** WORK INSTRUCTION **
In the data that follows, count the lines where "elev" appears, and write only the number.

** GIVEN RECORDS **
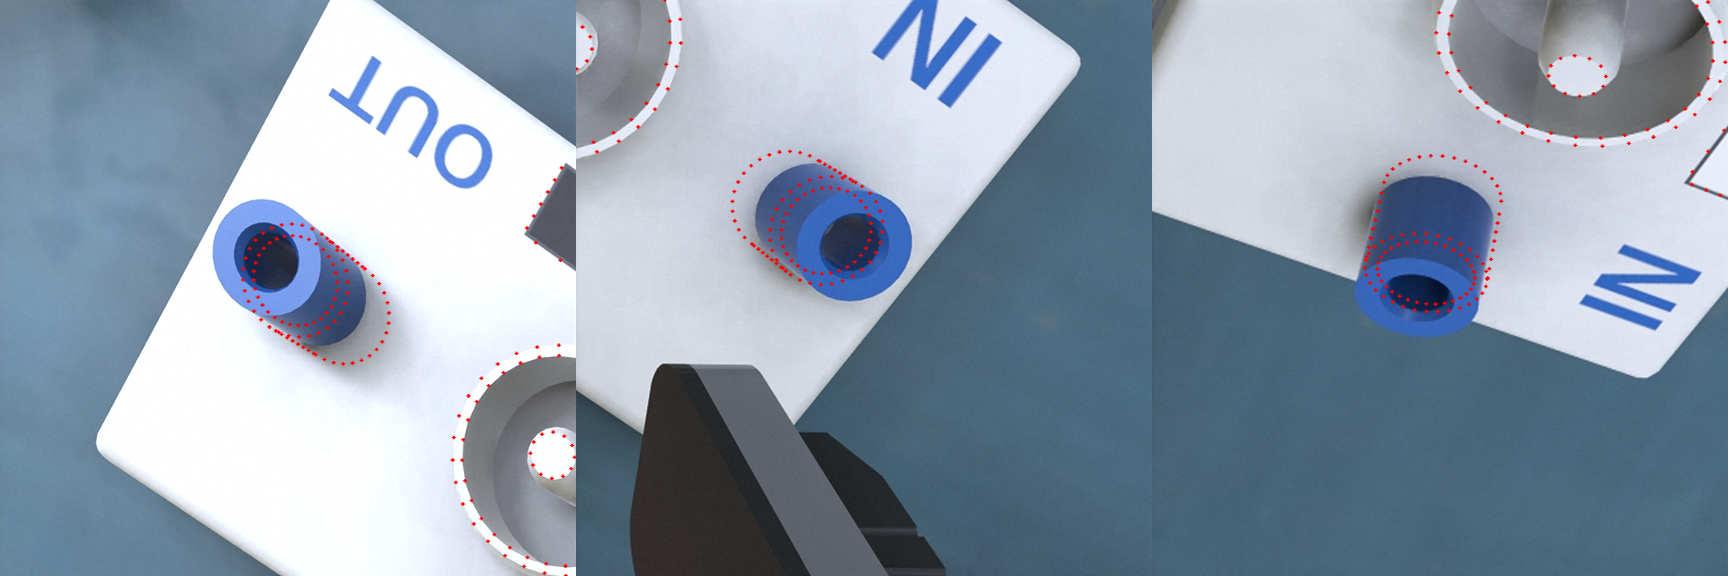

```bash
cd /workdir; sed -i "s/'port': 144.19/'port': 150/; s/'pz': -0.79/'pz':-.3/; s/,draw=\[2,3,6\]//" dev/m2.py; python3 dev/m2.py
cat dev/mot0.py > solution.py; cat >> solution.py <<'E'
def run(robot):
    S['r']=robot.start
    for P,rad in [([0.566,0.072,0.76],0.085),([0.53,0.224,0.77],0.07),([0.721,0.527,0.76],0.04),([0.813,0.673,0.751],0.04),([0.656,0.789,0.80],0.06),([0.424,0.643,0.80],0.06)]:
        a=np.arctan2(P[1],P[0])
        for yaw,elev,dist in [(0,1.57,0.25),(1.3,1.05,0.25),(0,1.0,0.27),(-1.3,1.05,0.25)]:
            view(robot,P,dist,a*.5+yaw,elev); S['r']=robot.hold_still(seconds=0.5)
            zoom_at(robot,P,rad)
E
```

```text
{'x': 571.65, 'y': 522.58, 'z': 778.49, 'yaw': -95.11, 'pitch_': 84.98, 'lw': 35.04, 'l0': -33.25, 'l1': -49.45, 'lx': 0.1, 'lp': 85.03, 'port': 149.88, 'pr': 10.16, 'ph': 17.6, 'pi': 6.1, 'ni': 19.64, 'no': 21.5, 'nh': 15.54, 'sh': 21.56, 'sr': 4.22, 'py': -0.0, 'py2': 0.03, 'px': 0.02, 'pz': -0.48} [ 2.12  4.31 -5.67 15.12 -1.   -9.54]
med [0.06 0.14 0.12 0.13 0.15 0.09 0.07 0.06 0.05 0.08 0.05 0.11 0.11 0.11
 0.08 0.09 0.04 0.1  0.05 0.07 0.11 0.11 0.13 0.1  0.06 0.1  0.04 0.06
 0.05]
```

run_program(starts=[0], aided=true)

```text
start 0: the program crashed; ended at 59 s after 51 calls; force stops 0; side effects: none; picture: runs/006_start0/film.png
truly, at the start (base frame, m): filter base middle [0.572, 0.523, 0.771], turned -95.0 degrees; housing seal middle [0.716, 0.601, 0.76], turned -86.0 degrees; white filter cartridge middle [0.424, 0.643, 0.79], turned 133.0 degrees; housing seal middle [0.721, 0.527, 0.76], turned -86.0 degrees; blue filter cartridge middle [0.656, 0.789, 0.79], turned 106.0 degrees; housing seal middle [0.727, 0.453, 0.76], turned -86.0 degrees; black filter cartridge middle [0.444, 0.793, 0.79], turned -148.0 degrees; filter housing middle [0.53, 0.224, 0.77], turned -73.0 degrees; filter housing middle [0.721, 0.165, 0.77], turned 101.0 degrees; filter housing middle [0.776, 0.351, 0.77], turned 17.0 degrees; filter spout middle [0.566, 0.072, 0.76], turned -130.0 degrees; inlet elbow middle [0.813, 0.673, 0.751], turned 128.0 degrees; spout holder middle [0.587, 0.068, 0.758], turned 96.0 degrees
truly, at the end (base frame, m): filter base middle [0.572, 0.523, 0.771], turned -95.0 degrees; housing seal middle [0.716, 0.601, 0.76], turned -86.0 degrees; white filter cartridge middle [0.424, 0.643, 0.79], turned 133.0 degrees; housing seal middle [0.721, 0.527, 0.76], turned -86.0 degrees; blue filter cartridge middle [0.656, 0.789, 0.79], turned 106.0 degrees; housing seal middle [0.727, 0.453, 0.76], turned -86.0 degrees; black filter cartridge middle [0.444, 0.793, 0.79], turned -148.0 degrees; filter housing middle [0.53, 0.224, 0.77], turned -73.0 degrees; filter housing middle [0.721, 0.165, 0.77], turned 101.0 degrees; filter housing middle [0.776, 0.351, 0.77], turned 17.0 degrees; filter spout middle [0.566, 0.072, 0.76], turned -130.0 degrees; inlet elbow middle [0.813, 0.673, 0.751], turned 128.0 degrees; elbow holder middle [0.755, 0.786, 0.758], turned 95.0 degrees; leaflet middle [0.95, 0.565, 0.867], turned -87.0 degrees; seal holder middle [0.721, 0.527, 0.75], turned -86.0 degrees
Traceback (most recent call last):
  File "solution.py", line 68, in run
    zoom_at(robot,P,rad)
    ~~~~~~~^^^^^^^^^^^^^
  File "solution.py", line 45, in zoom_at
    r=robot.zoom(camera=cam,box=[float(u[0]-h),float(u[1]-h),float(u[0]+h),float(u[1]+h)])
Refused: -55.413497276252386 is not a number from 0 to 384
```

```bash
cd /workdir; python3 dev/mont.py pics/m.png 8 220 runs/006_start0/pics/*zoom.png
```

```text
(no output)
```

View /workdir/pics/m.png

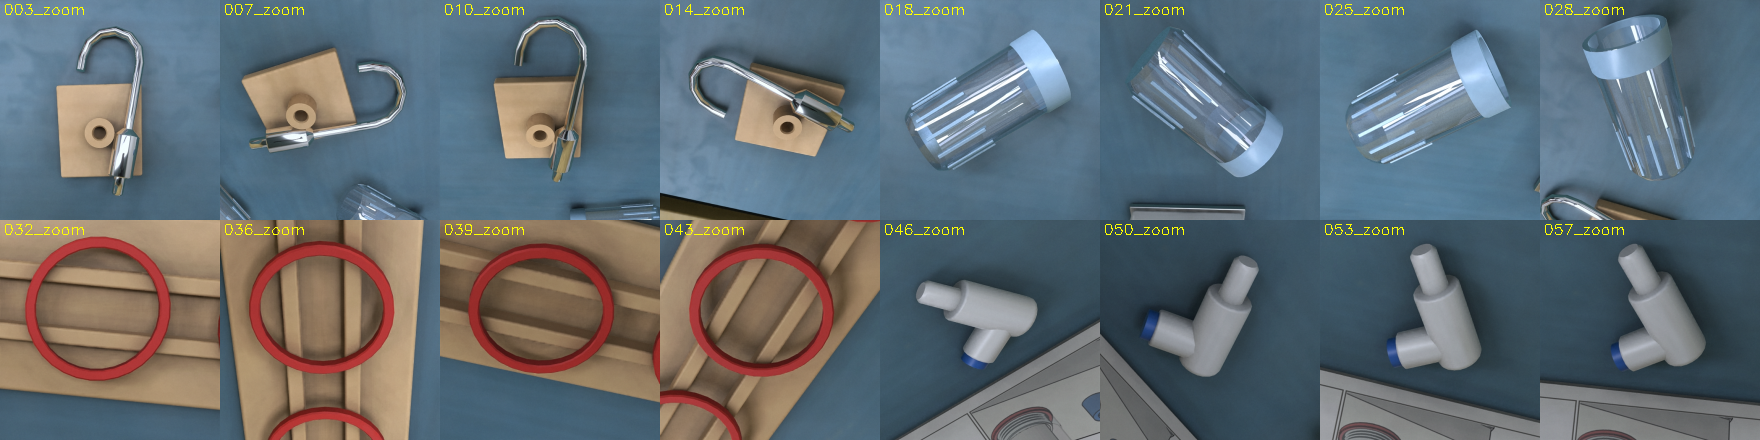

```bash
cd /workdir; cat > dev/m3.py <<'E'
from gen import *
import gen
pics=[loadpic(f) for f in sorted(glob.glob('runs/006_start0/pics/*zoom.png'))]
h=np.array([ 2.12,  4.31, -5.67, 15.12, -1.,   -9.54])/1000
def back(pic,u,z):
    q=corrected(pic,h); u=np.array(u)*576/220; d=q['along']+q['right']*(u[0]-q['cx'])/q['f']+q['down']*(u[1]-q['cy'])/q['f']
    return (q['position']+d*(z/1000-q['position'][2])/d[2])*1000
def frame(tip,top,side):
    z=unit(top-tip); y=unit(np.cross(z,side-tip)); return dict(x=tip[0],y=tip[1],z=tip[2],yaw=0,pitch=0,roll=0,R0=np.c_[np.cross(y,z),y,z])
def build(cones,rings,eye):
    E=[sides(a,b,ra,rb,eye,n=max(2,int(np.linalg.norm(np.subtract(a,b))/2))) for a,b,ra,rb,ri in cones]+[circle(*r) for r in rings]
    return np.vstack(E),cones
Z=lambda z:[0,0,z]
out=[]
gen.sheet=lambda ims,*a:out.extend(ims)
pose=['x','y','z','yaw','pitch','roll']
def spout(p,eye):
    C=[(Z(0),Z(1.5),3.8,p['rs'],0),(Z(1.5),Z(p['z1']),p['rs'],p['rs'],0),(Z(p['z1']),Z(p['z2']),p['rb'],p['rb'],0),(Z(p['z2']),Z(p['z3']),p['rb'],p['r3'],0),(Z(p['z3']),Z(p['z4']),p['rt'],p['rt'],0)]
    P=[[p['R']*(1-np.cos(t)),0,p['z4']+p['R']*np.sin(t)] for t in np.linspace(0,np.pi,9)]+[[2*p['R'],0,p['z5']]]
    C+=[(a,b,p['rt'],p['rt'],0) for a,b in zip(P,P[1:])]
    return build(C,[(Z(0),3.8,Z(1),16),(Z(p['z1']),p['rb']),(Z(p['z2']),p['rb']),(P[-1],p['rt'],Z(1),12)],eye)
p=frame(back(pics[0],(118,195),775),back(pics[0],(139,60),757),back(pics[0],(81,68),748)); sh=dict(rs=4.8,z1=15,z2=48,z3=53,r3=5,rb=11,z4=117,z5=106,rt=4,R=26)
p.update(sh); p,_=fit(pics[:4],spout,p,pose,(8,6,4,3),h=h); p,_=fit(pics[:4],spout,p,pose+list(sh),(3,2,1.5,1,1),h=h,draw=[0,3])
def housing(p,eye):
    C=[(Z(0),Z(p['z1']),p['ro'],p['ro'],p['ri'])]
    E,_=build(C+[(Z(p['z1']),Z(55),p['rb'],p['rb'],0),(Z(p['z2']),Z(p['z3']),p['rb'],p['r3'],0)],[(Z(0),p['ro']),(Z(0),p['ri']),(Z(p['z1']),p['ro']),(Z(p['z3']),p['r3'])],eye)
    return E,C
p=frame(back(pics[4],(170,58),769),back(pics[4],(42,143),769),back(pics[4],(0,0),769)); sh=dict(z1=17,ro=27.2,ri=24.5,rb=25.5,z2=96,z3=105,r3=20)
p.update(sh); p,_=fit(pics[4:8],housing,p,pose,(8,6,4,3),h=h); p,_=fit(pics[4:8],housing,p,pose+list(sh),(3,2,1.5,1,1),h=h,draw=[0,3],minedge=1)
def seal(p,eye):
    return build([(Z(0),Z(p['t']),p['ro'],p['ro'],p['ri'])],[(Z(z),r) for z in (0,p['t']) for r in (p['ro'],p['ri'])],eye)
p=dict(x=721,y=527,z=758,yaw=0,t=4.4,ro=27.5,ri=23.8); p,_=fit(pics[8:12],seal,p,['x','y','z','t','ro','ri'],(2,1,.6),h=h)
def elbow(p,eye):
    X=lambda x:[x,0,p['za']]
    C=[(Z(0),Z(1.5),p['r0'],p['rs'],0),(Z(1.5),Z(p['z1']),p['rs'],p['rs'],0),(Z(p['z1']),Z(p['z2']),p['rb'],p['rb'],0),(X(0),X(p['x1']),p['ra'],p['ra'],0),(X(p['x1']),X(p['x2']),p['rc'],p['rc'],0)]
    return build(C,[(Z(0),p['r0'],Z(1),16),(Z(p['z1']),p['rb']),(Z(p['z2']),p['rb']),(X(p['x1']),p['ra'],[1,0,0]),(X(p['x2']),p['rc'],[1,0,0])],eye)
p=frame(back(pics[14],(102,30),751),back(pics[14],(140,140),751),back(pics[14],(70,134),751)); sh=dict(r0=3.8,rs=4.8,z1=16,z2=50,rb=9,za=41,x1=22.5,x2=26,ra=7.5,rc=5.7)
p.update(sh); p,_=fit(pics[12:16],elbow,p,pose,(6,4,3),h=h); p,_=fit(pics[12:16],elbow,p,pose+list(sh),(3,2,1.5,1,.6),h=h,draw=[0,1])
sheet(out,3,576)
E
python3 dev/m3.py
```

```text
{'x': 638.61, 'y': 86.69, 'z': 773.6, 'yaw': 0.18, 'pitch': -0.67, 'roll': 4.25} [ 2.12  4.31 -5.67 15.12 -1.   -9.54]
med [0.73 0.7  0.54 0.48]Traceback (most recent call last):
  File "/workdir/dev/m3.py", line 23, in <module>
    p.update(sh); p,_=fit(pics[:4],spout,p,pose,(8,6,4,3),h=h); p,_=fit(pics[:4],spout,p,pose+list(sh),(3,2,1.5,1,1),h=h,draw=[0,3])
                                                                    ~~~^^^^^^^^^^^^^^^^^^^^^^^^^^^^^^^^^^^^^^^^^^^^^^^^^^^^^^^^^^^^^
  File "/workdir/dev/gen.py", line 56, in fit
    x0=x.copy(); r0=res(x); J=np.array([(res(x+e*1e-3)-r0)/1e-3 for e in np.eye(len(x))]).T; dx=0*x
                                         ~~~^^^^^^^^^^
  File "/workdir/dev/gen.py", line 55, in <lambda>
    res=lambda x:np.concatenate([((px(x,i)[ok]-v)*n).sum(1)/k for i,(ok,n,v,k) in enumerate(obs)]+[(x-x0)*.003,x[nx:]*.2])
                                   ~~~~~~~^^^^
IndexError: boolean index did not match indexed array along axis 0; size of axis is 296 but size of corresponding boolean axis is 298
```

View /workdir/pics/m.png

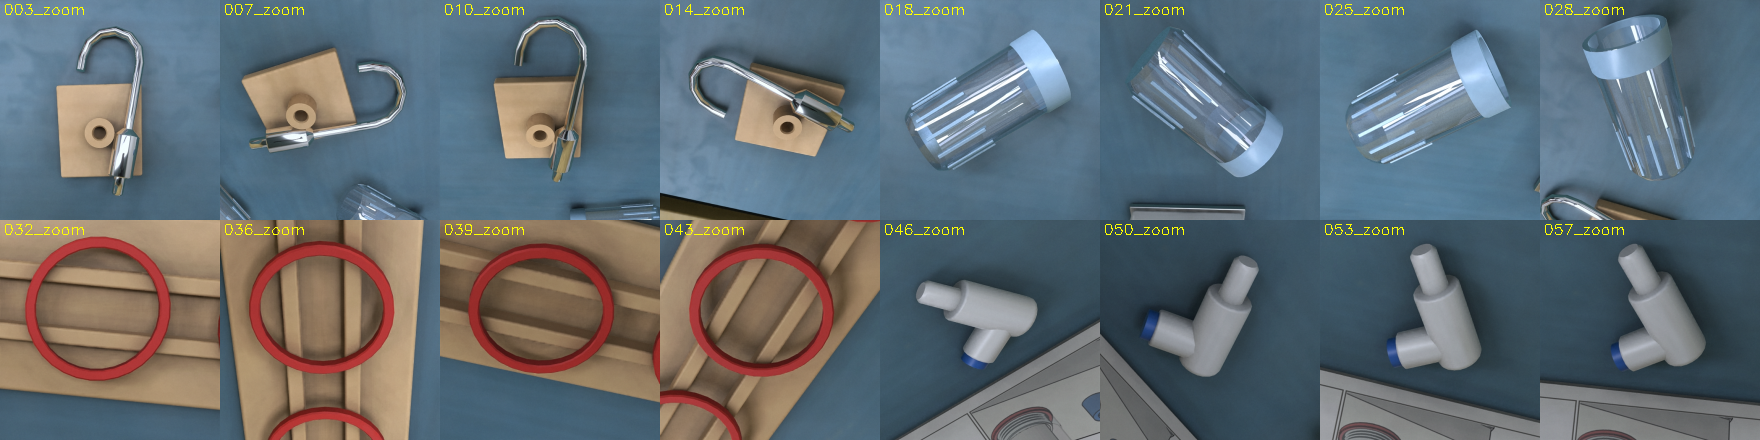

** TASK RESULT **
2